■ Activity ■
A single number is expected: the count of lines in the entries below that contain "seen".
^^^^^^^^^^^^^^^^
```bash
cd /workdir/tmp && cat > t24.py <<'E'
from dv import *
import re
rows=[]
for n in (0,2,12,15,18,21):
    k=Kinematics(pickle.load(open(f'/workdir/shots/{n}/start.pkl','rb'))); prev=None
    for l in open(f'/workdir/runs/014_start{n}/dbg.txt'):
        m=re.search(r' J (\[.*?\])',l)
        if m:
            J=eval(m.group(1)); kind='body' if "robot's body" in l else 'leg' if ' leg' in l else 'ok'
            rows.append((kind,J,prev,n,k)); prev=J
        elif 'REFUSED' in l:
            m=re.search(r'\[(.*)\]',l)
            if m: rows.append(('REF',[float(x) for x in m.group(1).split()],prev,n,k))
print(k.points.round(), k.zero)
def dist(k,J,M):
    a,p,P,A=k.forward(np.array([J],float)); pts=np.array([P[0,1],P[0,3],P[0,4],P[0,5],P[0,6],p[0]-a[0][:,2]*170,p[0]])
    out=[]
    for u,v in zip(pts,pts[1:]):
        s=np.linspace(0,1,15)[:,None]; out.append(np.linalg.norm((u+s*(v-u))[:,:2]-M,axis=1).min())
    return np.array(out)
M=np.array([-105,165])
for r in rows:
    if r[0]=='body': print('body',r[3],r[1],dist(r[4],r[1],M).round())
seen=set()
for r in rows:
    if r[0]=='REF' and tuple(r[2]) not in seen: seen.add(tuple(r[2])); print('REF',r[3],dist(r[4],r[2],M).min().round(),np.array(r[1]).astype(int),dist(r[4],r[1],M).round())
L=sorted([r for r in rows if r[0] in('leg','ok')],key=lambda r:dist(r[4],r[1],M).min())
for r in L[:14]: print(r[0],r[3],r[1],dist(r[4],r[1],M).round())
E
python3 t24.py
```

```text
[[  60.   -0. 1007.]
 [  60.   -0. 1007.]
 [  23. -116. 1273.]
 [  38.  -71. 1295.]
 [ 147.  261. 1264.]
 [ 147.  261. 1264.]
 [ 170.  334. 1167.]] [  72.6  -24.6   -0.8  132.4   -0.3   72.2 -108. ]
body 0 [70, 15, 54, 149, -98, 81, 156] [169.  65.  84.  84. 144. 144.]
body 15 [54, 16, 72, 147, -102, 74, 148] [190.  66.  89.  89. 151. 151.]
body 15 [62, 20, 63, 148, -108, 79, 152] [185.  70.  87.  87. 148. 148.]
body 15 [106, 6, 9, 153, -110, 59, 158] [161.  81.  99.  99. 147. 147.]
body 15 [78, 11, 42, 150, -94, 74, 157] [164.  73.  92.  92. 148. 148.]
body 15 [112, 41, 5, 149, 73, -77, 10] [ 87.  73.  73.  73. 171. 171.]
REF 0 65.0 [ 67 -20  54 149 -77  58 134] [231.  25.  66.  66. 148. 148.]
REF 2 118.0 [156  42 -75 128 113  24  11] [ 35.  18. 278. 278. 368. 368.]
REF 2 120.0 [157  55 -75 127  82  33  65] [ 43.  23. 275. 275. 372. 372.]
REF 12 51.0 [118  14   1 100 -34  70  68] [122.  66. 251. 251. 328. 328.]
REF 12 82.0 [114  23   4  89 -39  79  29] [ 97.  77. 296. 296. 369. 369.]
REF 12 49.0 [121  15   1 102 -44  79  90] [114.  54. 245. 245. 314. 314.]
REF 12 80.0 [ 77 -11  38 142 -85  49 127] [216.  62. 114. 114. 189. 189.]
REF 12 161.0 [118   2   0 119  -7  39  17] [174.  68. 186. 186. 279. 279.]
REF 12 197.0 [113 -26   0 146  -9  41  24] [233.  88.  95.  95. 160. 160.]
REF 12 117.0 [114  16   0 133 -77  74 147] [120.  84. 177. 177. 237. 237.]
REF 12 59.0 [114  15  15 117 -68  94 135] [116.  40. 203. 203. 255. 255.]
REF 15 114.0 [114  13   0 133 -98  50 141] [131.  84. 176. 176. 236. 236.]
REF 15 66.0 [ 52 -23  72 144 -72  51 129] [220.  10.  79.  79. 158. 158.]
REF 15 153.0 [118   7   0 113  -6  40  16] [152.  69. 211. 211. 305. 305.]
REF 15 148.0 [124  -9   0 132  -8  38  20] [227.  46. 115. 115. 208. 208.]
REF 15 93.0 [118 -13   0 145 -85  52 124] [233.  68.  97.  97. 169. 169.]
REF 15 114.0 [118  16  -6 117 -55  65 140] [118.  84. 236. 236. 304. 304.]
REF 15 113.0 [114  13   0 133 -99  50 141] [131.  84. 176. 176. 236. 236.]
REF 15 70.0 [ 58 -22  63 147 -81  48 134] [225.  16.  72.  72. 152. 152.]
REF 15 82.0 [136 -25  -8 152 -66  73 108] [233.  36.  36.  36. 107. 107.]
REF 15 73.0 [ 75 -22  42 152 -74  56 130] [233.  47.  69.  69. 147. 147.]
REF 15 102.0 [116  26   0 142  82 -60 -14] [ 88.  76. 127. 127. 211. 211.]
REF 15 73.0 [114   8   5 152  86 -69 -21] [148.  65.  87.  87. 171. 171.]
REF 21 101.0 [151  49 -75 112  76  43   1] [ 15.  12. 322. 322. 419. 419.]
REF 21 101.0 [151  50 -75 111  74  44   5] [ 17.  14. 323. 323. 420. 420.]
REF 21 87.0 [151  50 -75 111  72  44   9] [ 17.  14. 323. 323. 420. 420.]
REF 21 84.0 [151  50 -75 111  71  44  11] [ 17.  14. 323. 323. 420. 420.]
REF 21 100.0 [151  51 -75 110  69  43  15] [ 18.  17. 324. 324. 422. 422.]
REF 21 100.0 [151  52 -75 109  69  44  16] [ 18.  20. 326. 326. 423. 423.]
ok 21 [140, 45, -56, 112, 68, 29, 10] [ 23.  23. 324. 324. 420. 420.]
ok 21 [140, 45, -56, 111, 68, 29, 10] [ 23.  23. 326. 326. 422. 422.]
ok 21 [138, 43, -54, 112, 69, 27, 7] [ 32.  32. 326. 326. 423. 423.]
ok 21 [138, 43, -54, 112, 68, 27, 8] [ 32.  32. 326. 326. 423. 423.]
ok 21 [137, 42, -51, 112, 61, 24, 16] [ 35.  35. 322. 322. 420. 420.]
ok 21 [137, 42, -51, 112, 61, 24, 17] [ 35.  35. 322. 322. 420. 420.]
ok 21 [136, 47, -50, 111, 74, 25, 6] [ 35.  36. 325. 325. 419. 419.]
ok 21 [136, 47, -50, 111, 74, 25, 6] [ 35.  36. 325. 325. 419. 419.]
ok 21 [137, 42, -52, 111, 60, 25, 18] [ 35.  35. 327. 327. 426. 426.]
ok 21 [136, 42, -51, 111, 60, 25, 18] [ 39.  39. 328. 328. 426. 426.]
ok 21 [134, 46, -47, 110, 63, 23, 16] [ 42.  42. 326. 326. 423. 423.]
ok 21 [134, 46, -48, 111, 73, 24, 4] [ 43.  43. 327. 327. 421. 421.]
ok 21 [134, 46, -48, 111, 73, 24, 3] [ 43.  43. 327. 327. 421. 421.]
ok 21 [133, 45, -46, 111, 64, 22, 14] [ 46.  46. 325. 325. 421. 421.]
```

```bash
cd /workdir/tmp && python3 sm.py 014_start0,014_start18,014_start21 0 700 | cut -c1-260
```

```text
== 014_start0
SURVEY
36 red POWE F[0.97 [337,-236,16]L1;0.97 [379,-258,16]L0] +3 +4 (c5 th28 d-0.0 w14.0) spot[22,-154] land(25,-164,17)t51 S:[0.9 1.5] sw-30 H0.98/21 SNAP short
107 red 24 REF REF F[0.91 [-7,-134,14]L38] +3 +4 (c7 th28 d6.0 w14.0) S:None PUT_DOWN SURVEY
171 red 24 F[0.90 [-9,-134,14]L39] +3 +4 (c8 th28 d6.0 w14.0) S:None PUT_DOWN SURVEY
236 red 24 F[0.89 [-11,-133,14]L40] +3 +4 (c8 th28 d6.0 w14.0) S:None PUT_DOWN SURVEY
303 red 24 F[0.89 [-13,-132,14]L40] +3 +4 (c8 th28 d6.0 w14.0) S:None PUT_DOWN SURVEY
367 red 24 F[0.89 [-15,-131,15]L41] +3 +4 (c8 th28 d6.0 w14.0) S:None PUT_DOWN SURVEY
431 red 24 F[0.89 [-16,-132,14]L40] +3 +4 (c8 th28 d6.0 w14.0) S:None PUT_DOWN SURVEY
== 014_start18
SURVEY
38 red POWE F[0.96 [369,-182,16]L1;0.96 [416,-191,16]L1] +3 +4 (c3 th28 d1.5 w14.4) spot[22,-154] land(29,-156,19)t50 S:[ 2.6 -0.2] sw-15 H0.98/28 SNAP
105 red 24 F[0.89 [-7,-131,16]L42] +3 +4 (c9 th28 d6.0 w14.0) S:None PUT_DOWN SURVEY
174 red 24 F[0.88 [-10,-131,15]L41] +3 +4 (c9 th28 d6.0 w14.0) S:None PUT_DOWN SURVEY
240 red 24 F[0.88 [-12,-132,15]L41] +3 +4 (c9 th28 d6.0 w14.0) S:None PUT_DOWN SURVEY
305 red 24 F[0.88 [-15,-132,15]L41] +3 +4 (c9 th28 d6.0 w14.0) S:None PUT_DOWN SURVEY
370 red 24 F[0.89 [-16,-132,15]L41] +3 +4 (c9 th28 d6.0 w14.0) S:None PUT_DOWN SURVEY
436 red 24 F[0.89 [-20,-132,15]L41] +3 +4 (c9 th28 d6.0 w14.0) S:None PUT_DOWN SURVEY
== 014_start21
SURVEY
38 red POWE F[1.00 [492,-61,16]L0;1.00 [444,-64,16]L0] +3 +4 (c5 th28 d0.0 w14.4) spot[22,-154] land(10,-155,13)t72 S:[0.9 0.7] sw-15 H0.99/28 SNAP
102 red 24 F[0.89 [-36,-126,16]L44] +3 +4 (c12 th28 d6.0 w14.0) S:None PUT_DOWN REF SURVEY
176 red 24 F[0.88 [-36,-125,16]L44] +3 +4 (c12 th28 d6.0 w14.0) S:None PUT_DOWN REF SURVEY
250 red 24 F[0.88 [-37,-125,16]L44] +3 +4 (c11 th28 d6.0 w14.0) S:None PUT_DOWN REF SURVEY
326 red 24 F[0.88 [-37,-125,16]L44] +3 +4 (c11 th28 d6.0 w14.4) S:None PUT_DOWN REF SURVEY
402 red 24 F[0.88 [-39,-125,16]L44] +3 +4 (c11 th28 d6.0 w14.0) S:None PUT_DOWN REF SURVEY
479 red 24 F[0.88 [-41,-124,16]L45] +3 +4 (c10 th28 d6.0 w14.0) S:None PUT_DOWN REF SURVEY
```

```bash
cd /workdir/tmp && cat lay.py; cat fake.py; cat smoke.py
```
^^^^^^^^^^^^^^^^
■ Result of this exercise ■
2